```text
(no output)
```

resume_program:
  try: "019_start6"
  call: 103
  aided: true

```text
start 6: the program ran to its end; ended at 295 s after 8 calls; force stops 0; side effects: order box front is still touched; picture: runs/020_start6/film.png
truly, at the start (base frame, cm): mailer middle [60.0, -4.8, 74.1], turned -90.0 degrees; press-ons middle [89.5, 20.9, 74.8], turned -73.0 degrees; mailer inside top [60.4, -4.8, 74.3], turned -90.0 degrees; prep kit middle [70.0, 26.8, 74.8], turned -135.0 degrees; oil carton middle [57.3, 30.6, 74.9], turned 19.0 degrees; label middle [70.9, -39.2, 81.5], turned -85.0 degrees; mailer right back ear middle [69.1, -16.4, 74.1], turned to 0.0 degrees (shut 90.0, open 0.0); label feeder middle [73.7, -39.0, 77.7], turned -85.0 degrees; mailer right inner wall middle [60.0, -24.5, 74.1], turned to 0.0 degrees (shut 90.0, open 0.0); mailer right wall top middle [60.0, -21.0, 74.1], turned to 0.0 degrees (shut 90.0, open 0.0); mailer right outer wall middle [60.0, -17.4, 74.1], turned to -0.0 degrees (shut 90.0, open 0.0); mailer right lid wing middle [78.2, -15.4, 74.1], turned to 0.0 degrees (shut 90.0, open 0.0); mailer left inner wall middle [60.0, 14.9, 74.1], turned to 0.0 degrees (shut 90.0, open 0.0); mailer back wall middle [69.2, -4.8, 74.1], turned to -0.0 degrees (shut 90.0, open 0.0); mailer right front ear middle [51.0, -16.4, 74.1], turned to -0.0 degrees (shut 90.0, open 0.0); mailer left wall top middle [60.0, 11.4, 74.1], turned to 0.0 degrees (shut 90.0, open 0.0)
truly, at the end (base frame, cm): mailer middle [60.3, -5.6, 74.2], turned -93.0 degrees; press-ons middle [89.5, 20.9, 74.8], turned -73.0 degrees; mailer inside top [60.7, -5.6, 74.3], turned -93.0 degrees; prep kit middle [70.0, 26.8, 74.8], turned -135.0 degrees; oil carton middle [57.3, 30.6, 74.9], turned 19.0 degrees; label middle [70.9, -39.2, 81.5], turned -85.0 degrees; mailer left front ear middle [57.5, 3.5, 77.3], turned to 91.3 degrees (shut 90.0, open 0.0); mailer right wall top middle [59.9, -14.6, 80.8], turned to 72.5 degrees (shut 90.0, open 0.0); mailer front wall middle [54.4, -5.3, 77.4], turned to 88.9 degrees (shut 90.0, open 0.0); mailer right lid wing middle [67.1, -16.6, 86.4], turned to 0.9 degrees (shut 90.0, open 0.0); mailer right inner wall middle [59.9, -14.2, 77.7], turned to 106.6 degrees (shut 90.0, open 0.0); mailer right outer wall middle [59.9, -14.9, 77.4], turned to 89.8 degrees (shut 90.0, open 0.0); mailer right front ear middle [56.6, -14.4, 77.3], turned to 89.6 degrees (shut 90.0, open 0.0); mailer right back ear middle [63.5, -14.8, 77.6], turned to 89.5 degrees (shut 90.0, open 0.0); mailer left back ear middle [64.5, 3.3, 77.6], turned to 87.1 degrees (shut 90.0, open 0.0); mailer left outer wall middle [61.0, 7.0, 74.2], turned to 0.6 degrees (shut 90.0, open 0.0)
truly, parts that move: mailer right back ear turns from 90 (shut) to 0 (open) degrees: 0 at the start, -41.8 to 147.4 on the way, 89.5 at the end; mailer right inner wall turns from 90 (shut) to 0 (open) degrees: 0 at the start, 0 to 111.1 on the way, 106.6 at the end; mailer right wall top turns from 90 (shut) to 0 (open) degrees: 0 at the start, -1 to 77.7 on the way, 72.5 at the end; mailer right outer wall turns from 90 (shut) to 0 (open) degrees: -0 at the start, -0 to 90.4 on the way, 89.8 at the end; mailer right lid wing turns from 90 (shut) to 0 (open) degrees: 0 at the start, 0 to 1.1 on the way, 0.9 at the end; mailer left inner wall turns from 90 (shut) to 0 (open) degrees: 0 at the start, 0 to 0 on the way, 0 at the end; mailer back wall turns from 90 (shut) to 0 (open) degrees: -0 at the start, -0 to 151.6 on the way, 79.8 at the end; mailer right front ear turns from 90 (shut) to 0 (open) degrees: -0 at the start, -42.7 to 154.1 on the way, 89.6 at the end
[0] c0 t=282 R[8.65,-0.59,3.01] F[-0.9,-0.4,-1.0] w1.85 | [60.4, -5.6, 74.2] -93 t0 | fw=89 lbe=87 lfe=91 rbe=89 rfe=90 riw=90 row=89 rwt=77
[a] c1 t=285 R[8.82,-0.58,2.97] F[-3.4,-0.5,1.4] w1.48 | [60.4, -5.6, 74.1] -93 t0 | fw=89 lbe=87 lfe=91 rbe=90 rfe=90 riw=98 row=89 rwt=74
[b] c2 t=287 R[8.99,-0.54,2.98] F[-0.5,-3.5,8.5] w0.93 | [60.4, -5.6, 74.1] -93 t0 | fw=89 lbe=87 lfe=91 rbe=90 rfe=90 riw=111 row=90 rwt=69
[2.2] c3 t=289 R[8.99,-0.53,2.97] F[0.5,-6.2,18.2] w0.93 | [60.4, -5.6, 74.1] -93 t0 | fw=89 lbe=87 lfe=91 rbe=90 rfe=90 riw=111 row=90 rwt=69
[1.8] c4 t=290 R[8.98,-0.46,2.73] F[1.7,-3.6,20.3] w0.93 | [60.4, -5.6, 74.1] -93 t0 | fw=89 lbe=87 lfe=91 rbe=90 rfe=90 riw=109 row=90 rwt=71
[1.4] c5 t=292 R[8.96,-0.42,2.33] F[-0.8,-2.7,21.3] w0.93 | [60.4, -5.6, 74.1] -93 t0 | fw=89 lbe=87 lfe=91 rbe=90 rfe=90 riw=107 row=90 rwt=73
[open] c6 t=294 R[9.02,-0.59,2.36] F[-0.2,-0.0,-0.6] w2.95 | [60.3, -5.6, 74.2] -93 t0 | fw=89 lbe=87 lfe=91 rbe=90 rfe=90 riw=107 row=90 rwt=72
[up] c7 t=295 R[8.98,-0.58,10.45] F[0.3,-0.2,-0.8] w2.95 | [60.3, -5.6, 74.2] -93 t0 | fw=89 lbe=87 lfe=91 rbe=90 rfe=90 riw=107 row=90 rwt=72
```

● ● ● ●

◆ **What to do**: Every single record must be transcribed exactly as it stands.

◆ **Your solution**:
```text
(no output)
```

resume_program:
  try: "019_start6"
  call: 103
  aided: true

```text
start 6: the program ran to its end; ended at 295 s after 8 calls; force stops 0; side effects: order box front is still touched; picture: runs/020_start6/film.png
truly, at the start (base frame, cm): mailer middle [60.0, -4.8, 74.1], turned -90.0 degrees; press-ons middle [89.5, 20.9, 74.8], turned -73.0 degrees; mailer inside top [60.4, -4.8, 74.3], turned -90.0 degrees; prep kit middle [70.0, 26.8, 74.8], turned -135.0 degrees; oil carton middle [57.3, 30.6, 74.9], turned 19.0 degrees; label middle [70.9, -39.2, 81.5], turned -85.0 degrees; mailer right back ear middle [69.1, -16.4, 74.1], turned to 0.0 degrees (shut 90.0, open 0.0); label feeder middle [73.7, -39.0, 77.7], turned -85.0 degrees; mailer right inner wall middle [60.0, -24.5, 74.1], turned to 0.0 degrees (shut 90.0, open 0.0); mailer right wall top middle [60.0, -21.0, 74.1], turned to 0.0 degrees (shut 90.0, open 0.0); mailer right outer wall middle [60.0, -17.4, 74.1], turned to -0.0 degrees (shut 90.0, open 0.0); mailer right lid wing middle [78.2, -15.4, 74.1], turned to 0.0 degrees (shut 90.0, open 0.0); mailer left inner wall middle [60.0, 14.9, 74.1], turned to 0.0 degrees (shut 90.0, open 0.0); mailer back wall middle [69.2, -4.8, 74.1], turned to -0.0 degrees (shut 90.0, open 0.0); mailer right front ear middle [51.0, -16.4, 74.1], turned to -0.0 degrees (shut 90.0, open 0.0); mailer left wall top middle [60.0, 11.4, 74.1], turned to 0.0 degrees (shut 90.0, open 0.0)
truly, at the end (base frame, cm): mailer middle [60.3, -5.6, 74.2], turned -93.0 degrees; press-ons middle [89.5, 20.9, 74.8], turned -73.0 degrees; mailer inside top [60.7, -5.6, 74.3], turned -93.0 degrees; prep kit middle [70.0, 26.8, 74.8], turned -135.0 degrees; oil carton middle [57.3, 30.6, 74.9], turned 19.0 degrees; label middle [70.9, -39.2, 81.5], turned -85.0 degrees; mailer left front ear middle [57.5, 3.5, 77.3], turned to 91.3 degrees (shut 90.0, open 0.0); mailer right wall top middle [59.9, -14.6, 80.8], turned to 72.5 degrees (shut 90.0, open 0.0); mailer front wall middle [54.4, -5.3, 77.4], turned to 88.9 degrees (shut 90.0, open 0.0); mailer right lid wing middle [67.1, -16.6, 86.4], turned to 0.9 degrees (shut 90.0, open 0.0); mailer right inner wall middle [59.9, -14.2, 77.7], turned to 106.6 degrees (shut 90.0, open 0.0); mailer right outer wall middle [59.9, -14.9, 77.4], turned to 89.8 degrees (shut 90.0, open 0.0); mailer right front ear middle [56.6, -14.4, 77.3], turned to 89.6 degrees (shut 90.0, open 0.0); mailer right back ear middle [63.5, -14.8, 77.6], turned to 89.5 degrees (shut 90.0, open 0.0); mailer left back ear middle [64.5, 3.3, 77.6], turned to 87.1 degrees (shut 90.0, open 0.0); mailer left outer wall middle [61.0, 7.0, 74.2], turned to 0.6 degrees (shut 90.0, open 0.0)
truly, parts that move: mailer right back ear turns from 90 (shut) to 0 (open) degrees: 0 at the start, -41.8 to 147.4 on the way, 89.5 at the end; mailer right inner wall turns from 90 (shut) to 0 (open) degrees: 0 at the start, 0 to 111.1 on the way, 106.6 at the end; mailer right wall top turns from 90 (shut) to 0 (open) degrees: 0 at the start, -1 to 77.7 on the way, 72.5 at the end; mailer right outer wall turns from 90 (shut) to 0 (open) degrees: -0 at the start, -0 to 90.4 on the way, 89.8 at the end; mailer right lid wing turns from 90 (shut) to 0 (open) degrees: 0 at the start, 0 to 1.1 on the way, 0.9 at the end; mailer left inner wall turns from 90 (shut) to 0 (open) degrees: 0 at the start, 0 to 0 on the way, 0 at the end; mailer back wall turns from 90 (shut) to 0 (open) degrees: -0 at the start, -0 to 151.6 on the way, 79.8 at the end; mailer right front ear turns from 90 (shut) to 0 (open) degrees: -0 at the start, -42.7 to 154.1 on the way, 89.6 at the end
[0] c0 t=282 R[8.65,-0.59,3.01] F[-0.9,-0.4,-1.0] w1.85 | [60.4, -5.6, 74.2] -93 t0 | fw=89 lbe=87 lfe=91 rbe=89 rfe=90 riw=90 row=89 rwt=77
[a] c1 t=285 R[8.82,-0.58,2.97] F[-3.4,-0.5,1.4] w1.48 | [60.4, -5.6, 74.1] -93 t0 | fw=89 lbe=87 lfe=91 rbe=90 rfe=90 riw=98 row=89 rwt=74
[b] c2 t=287 R[8.99,-0.54,2.98] F[-0.5,-3.5,8.5] w0.93 | [60.4, -5.6, 74.1] -93 t0 | fw=89 lbe=87 lfe=91 rbe=90 rfe=90 riw=111 row=90 rwt=69
[2.2] c3 t=289 R[8.99,-0.53,2.97] F[0.5,-6.2,18.2] w0.93 | [60.4, -5.6, 74.1] -93 t0 | fw=89 lbe=87 lfe=91 rbe=90 rfe=90 riw=111 row=90 rwt=69
[1.8] c4 t=290 R[8.98,-0.46,2.73] F[1.7,-3.6,20.3] w0.93 | [60.4, -5.6, 74.1] -93 t0 | fw=89 lbe=87 lfe=91 rbe=90 rfe=90 riw=109 row=90 rwt=71
[1.4] c5 t=292 R[8.96,-0.42,2.33] F[-0.8,-2.7,21.3] w0.93 | [60.4, -5.6, 74.1] -93 t0 | fw=89 lbe=87 lfe=91 rbe=90 rfe=90 riw=107 row=90 rwt=73
[open] c6 t=294 R[9.02,-0.59,2.36] F[-0.2,-0.0,-0.6] w2.95 | [60.3, -5.6, 74.2] -93 t0 | fw=89 lbe=87 lfe=91 rbe=90 rfe=90 riw=107 row=90 rwt=72
[up] c7 t=295 R[8.98,-0.58,10.45] F[0.3,-0.2,-0.8] w2.95 | [60.3, -5.6, 74.2] -93 t0 | fw=89 lbe=87 lfe=91 rbe=90 rfe=90 riw=107 row=90 rwt=72
```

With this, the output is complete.